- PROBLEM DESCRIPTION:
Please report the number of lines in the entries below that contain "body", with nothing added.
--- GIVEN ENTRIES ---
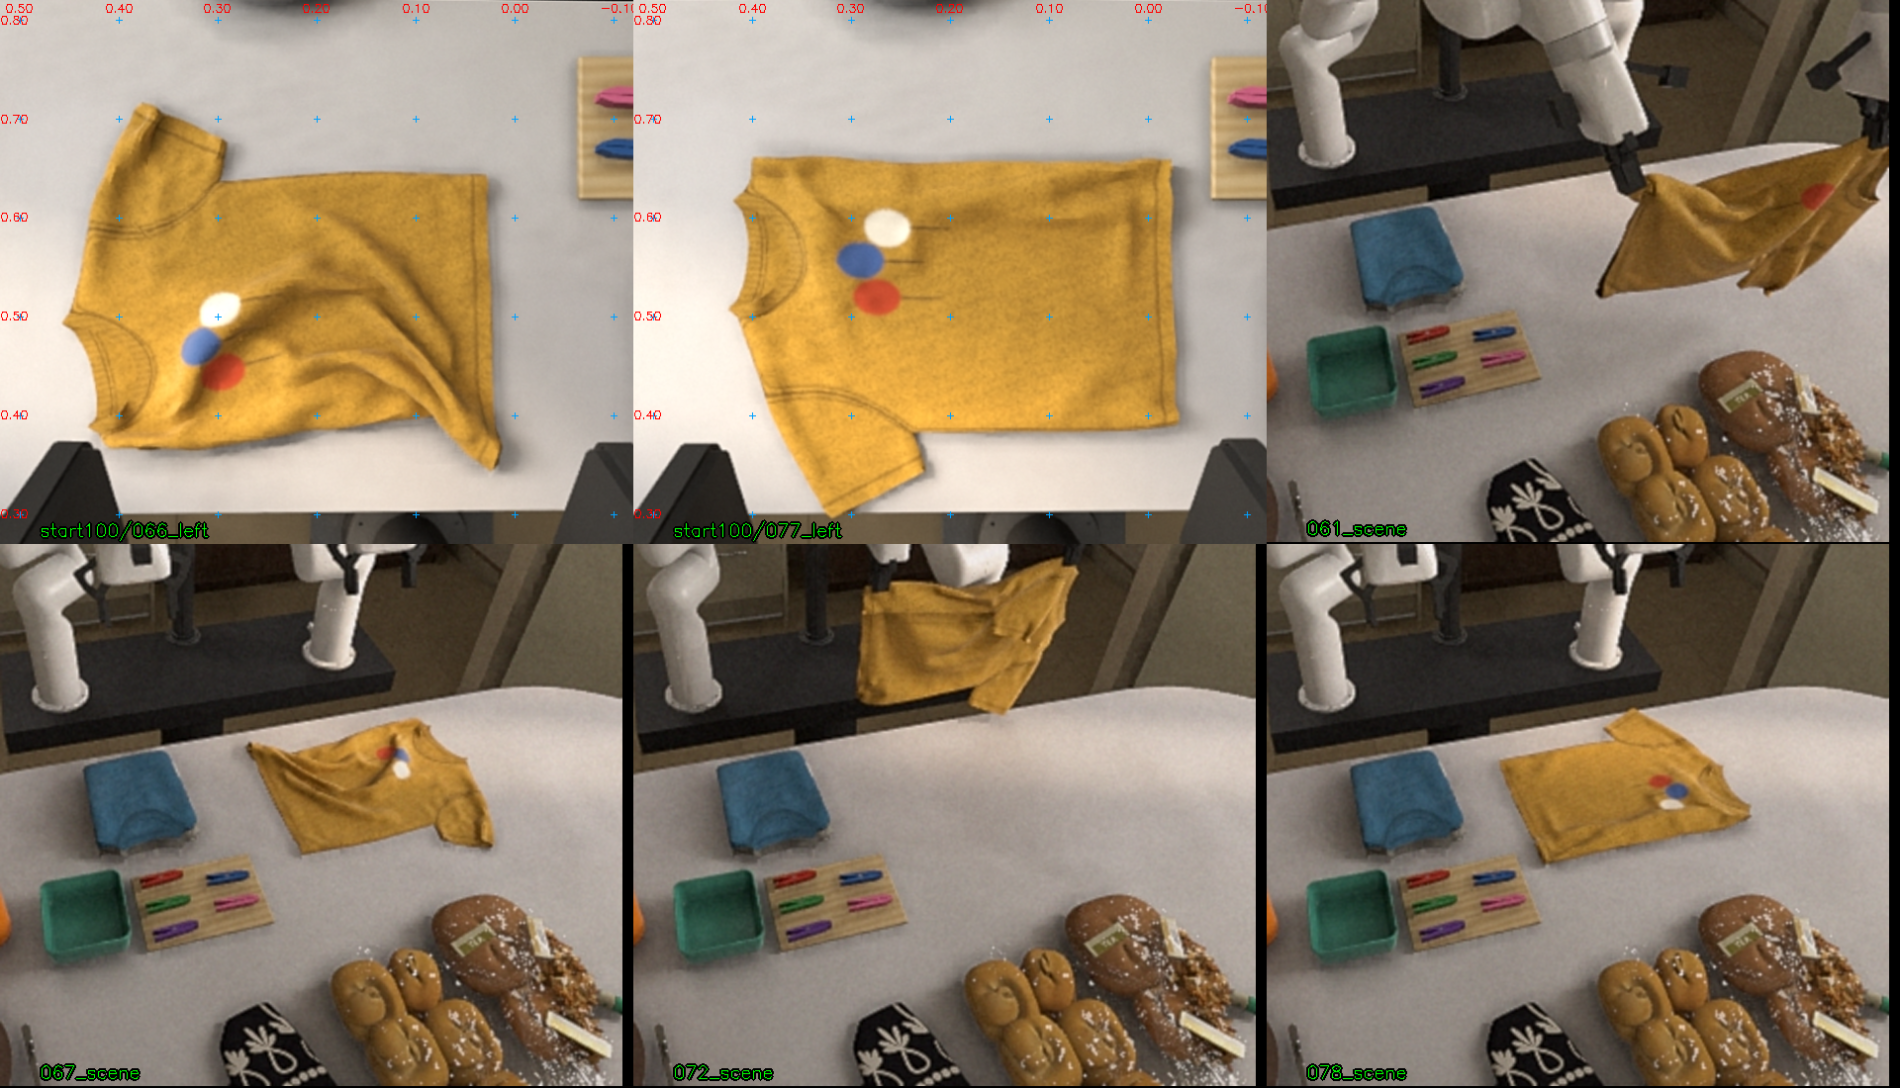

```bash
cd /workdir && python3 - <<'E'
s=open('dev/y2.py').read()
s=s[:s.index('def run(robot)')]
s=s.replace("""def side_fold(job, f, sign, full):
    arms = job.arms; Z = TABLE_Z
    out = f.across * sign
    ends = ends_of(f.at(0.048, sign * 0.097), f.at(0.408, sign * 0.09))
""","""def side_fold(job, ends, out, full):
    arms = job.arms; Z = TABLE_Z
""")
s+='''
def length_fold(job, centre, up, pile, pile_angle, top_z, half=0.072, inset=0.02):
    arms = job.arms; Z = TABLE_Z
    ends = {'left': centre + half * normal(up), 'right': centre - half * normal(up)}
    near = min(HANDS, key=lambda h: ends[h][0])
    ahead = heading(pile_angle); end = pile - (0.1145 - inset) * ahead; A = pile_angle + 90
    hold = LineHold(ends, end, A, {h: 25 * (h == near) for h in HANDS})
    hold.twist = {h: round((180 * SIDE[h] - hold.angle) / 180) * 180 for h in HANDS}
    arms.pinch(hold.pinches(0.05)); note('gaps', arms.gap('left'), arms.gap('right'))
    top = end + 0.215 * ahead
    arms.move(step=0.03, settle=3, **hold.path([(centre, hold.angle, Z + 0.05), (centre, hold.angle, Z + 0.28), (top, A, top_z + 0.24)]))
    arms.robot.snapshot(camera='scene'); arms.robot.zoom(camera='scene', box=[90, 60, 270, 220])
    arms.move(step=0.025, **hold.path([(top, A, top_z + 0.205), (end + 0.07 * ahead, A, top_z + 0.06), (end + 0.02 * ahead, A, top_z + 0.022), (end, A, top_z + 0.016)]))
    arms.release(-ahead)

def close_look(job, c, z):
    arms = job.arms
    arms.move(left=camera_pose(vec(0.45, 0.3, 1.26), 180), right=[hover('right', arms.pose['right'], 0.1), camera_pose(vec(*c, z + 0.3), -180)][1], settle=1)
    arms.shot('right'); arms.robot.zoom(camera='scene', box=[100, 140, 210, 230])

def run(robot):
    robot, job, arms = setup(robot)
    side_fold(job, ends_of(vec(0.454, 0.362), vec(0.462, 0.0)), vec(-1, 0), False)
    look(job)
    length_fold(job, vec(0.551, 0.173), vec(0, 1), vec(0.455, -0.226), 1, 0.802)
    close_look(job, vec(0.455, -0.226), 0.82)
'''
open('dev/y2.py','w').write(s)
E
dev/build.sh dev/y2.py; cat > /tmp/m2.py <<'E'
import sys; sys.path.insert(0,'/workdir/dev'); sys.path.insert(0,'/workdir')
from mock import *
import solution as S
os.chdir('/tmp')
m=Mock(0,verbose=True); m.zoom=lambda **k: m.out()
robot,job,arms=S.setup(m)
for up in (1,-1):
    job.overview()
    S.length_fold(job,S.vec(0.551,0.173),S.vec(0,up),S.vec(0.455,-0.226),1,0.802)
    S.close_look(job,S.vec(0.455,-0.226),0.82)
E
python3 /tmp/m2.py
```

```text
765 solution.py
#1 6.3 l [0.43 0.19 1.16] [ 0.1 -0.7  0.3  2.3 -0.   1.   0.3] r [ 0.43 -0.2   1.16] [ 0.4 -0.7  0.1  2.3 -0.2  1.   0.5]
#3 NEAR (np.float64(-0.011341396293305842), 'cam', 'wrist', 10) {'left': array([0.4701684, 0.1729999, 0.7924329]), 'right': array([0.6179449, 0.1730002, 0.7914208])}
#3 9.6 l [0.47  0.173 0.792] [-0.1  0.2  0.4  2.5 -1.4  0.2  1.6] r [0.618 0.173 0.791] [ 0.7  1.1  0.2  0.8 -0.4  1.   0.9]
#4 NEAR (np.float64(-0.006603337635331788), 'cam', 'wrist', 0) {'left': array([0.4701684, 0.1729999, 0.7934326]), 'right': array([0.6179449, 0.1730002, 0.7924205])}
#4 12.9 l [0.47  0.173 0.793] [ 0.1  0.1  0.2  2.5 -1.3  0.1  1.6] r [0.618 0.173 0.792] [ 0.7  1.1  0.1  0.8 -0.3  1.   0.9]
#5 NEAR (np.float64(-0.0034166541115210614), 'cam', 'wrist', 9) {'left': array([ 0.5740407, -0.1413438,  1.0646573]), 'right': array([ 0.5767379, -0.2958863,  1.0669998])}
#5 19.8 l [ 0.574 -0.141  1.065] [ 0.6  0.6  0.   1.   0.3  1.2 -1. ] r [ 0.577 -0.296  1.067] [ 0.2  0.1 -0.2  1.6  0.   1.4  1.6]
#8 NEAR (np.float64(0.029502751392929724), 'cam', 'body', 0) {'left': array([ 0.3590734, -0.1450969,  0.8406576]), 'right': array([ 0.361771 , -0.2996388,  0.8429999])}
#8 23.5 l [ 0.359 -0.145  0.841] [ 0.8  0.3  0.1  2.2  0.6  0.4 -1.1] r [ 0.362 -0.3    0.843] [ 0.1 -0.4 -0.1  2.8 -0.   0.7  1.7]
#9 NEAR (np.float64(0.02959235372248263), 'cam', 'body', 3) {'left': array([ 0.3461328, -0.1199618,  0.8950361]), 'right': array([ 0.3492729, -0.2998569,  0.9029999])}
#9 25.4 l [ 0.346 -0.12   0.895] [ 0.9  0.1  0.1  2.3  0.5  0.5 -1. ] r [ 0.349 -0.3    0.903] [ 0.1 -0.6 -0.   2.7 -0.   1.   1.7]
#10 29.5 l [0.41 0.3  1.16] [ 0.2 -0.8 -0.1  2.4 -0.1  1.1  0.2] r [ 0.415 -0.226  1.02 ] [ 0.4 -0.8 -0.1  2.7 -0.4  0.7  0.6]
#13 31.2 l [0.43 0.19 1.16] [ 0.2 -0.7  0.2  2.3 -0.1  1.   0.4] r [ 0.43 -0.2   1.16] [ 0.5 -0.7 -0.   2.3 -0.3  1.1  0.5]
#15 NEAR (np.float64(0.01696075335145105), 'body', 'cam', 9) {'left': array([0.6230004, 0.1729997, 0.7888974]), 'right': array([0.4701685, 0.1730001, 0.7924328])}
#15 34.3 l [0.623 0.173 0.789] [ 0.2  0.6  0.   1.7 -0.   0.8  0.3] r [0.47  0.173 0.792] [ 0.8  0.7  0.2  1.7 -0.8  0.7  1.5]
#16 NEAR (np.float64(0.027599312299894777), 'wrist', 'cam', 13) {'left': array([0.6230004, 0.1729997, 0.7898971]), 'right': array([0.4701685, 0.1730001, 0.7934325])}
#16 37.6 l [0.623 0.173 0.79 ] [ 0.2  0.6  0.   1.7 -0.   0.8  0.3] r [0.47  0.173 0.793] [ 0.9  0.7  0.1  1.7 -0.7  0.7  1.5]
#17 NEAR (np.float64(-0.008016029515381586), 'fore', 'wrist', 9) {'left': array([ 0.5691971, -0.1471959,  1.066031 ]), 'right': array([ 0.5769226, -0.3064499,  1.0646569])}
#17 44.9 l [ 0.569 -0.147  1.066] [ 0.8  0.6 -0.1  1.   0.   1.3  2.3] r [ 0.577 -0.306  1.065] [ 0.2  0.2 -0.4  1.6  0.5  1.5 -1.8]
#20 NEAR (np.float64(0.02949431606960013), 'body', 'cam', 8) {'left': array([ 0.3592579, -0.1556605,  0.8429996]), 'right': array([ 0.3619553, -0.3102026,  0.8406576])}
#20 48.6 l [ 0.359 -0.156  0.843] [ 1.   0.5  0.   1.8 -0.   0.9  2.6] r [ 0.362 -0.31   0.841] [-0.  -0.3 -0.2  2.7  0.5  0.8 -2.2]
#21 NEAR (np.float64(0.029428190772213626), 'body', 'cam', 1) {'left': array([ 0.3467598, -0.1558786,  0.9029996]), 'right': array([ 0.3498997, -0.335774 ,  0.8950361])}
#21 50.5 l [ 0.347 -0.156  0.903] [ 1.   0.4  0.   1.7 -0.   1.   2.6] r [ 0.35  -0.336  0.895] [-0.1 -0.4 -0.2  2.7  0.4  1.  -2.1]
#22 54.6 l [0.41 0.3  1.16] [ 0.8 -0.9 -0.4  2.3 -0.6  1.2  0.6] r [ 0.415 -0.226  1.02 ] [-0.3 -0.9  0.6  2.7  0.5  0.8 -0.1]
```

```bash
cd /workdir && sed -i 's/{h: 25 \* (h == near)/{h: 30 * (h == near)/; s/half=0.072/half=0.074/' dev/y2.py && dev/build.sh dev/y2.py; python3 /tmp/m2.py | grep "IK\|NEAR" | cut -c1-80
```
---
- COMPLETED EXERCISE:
5